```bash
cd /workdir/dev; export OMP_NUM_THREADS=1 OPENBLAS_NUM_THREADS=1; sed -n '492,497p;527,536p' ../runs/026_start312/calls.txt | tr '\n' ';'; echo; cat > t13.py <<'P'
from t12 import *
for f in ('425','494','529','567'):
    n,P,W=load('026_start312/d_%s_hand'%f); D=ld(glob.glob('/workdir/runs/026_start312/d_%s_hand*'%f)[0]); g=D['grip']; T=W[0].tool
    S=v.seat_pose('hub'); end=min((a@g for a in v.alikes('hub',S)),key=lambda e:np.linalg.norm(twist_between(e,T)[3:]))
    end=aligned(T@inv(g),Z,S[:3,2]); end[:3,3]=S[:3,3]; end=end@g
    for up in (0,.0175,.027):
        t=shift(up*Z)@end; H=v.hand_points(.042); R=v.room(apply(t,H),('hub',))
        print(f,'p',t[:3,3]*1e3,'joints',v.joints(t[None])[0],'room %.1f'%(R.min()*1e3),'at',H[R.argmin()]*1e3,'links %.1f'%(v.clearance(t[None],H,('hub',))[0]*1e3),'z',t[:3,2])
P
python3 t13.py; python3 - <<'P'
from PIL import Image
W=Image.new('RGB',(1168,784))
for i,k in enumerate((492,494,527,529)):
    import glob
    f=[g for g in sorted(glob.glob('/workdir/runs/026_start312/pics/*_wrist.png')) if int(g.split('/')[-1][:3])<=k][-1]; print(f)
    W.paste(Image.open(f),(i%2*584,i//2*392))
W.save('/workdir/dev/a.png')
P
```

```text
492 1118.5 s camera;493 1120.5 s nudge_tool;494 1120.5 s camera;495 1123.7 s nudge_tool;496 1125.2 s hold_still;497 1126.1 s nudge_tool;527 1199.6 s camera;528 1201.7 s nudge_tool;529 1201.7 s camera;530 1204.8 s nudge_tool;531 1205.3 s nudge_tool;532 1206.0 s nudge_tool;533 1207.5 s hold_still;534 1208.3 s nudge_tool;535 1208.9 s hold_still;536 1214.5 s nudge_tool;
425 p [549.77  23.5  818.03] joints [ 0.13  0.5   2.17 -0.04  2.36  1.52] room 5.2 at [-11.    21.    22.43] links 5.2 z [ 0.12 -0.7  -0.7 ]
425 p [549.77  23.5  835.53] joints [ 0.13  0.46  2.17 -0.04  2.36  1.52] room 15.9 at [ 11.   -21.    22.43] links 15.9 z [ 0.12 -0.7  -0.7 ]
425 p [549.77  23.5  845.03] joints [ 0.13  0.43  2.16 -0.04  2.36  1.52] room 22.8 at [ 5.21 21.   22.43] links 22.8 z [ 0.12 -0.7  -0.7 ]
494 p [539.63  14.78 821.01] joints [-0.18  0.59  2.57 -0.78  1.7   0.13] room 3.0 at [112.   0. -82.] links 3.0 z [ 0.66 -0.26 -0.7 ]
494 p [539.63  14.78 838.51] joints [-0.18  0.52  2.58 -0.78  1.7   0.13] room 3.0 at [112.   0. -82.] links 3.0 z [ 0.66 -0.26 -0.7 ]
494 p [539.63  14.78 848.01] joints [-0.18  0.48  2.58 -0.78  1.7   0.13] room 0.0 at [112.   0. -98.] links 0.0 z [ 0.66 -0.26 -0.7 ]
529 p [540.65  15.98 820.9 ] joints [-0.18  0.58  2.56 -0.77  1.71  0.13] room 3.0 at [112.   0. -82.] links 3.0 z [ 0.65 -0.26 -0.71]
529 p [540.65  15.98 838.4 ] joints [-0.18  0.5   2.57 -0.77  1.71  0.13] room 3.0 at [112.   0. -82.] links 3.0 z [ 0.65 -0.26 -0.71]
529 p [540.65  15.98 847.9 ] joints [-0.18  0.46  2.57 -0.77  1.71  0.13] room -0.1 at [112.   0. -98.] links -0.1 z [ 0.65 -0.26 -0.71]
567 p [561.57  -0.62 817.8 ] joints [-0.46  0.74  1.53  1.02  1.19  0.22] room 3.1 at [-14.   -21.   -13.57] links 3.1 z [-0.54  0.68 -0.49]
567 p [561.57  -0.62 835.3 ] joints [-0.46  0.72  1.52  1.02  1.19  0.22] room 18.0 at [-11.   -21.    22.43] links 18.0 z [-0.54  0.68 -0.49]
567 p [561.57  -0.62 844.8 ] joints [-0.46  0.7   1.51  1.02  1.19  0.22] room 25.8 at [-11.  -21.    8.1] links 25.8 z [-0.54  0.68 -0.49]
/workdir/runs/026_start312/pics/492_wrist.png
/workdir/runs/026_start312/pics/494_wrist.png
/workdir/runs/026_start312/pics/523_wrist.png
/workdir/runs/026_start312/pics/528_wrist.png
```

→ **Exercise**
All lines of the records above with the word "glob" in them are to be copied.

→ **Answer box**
    n,P,W=load('026_start312/d_%s_hand'%f); D=ld(glob.glob('/workdir/runs/026_start312/d_%s_hand*'%f)[0]); g=D['grip']; T=W[0].tool
    import glob
    f=[g for g in sorted(glob.glob('/workdir/runs/026_start312/pics/*_wrist.png')) if int(g.split('/')[-1][:3])<=k][-1]; print(f)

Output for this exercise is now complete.